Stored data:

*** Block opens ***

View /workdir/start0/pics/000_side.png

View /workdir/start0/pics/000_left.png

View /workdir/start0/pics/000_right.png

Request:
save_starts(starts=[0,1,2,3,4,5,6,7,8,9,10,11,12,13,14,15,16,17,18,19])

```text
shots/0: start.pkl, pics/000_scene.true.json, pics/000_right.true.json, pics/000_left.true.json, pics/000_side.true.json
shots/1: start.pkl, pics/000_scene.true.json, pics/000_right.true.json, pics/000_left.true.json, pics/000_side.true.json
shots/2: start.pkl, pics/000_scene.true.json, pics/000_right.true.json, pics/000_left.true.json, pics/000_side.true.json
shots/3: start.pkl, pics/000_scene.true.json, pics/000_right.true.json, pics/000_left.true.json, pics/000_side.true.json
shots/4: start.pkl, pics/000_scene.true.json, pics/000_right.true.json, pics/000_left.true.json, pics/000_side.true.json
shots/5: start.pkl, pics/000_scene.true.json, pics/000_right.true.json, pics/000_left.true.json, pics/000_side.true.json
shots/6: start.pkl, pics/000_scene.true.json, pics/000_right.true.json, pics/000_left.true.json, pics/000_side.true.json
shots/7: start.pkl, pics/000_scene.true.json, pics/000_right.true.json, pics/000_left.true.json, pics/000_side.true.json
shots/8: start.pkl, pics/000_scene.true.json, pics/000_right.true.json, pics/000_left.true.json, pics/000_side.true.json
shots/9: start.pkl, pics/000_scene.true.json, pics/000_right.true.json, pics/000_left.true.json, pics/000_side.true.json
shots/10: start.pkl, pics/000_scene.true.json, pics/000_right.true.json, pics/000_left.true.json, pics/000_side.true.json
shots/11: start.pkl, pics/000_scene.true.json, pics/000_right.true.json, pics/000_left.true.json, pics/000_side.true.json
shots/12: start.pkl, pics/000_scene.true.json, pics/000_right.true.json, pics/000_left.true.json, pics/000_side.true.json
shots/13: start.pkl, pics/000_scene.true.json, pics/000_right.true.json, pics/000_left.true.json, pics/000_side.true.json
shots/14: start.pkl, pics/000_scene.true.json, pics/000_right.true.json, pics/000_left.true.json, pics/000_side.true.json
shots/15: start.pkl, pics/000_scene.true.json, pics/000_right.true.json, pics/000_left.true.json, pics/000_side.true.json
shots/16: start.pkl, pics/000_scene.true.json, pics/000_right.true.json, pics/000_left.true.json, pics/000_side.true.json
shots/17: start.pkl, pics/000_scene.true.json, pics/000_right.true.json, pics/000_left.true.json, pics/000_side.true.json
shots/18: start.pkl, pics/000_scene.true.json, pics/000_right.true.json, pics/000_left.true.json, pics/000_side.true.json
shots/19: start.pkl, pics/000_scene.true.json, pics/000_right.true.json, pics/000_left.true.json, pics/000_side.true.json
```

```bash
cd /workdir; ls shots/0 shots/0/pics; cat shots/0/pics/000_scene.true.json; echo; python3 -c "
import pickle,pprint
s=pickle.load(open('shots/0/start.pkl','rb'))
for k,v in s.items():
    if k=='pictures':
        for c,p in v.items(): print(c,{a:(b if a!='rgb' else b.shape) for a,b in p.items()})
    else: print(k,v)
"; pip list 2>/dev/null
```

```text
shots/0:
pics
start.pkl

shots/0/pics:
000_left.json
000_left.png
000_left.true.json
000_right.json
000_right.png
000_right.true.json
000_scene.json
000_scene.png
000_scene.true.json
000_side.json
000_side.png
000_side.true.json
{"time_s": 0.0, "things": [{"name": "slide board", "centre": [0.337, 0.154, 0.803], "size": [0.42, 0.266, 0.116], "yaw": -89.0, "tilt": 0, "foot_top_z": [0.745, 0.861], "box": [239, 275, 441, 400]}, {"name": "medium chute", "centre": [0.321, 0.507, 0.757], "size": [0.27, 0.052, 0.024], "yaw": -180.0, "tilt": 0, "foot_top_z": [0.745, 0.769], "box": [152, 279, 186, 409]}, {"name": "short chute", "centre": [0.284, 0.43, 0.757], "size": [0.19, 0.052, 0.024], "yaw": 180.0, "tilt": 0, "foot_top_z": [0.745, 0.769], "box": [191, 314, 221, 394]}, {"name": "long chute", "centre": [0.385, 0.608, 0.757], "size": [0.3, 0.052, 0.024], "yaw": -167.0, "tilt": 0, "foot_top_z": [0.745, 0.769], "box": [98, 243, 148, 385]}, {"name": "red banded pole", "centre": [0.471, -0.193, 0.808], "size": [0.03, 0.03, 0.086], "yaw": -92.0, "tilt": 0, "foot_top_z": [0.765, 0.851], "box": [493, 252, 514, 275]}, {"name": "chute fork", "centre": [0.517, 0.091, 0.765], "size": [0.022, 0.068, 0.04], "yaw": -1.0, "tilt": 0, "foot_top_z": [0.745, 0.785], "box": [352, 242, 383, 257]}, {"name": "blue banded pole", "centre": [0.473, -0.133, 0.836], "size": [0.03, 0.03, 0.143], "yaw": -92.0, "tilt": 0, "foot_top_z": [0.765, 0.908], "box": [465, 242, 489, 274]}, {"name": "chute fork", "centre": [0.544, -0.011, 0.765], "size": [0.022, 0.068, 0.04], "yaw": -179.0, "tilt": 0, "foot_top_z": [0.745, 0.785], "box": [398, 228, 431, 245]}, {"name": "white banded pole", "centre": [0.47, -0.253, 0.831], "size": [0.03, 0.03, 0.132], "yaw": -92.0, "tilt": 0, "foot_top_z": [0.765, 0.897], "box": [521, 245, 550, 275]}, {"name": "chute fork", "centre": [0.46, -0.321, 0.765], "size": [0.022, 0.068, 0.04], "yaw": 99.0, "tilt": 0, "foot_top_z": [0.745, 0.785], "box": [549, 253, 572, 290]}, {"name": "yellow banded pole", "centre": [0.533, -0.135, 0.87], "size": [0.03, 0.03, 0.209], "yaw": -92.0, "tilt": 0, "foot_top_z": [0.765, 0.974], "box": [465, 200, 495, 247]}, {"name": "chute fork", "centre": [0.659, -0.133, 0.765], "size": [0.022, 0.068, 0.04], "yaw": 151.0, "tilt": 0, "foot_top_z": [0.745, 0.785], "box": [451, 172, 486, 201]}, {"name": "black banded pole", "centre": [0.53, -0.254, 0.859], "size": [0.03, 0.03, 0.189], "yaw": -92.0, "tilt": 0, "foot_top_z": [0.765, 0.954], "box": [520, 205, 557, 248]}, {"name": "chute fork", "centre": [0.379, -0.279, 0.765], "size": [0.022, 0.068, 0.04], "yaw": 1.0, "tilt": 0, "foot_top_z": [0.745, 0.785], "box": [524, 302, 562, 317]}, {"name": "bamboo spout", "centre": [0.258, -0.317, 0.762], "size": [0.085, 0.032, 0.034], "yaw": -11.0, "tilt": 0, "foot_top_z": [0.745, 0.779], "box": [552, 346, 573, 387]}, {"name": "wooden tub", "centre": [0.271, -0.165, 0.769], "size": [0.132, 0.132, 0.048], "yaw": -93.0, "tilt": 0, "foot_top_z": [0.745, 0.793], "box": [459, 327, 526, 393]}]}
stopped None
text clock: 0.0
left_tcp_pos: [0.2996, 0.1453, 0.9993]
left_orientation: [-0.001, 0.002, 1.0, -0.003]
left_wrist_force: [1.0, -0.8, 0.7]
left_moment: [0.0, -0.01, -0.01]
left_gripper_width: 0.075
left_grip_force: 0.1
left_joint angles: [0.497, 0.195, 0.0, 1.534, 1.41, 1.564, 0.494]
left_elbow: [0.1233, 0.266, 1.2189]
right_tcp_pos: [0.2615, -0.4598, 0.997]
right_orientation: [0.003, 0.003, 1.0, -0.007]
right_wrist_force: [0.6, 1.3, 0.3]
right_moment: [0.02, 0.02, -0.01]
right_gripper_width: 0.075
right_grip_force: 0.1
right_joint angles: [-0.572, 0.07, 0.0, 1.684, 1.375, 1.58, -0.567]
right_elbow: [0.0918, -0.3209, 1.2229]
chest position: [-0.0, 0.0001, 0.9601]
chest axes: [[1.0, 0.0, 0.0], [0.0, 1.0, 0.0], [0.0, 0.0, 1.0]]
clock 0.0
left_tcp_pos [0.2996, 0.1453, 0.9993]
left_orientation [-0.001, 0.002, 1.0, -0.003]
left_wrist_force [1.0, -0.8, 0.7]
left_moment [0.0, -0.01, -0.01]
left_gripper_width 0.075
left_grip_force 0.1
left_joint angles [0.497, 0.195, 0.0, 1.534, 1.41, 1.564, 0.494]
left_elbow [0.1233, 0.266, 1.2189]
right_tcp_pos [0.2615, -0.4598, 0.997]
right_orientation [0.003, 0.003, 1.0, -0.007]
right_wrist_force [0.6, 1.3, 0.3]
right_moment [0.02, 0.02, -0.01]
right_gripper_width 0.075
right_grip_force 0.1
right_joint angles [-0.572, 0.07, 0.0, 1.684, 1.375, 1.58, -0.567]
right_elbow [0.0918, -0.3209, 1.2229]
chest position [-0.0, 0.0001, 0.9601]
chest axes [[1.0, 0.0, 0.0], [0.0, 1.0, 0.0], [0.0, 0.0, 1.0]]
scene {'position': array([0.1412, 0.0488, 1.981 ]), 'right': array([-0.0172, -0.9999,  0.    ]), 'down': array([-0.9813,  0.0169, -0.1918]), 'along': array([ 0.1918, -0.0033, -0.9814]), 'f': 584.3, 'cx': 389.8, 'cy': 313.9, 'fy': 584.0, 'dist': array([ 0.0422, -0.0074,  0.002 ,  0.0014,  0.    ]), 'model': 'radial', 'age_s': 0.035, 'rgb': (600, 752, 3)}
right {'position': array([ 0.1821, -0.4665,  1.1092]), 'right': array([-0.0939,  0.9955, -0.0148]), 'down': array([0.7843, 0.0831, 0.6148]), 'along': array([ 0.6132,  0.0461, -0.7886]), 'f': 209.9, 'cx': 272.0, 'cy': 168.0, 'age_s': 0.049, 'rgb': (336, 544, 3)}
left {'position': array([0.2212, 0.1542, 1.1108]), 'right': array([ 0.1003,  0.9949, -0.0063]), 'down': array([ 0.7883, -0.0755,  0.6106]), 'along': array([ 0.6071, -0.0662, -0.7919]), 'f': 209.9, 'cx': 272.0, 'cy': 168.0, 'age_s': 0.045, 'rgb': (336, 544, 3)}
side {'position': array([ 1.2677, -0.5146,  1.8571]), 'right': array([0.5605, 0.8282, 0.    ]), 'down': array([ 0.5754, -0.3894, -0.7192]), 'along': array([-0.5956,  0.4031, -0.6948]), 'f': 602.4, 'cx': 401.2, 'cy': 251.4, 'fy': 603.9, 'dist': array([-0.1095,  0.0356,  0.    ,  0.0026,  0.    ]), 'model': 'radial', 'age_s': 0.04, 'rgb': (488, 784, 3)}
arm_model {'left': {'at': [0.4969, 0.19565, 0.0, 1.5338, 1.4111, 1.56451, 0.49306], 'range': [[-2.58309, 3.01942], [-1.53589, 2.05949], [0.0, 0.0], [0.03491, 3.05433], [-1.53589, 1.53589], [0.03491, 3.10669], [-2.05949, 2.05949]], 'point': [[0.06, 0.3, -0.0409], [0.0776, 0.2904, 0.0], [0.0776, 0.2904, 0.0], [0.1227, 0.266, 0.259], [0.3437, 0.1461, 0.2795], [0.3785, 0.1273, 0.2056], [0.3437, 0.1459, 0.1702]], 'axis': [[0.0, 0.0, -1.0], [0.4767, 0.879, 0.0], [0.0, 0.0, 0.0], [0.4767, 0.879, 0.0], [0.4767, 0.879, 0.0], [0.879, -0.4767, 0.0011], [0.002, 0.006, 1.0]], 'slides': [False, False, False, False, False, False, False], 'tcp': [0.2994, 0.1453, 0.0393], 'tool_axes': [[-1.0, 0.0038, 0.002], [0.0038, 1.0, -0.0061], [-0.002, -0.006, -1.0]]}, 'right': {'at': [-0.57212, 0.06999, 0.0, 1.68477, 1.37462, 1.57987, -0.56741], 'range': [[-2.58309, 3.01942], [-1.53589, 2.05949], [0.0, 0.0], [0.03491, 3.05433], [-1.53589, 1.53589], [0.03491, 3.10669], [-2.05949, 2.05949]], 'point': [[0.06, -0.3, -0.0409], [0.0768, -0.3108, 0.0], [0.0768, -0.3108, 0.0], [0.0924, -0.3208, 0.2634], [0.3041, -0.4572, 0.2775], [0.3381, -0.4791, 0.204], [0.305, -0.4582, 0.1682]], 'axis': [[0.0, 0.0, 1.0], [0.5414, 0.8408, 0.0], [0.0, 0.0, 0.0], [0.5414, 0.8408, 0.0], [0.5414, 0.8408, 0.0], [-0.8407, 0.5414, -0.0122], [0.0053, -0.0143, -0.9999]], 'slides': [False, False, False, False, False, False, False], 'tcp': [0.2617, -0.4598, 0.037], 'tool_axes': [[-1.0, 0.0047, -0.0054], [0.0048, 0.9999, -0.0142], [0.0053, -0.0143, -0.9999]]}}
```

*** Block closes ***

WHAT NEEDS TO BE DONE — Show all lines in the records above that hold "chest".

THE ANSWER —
chest position: [-0.0, 0.0001, 0.9601]
chest axes: [[1.0, 0.0, 0.0], [0.0, 1.0, 0.0], [0.0, 0.0, 1.0]]
chest position [-0.0, 0.0001, 0.9601]
chest axes [[1.0, 0.0, 0.0], [0.0, 1.0, 0.0], [0.0, 0.0, 1.0]]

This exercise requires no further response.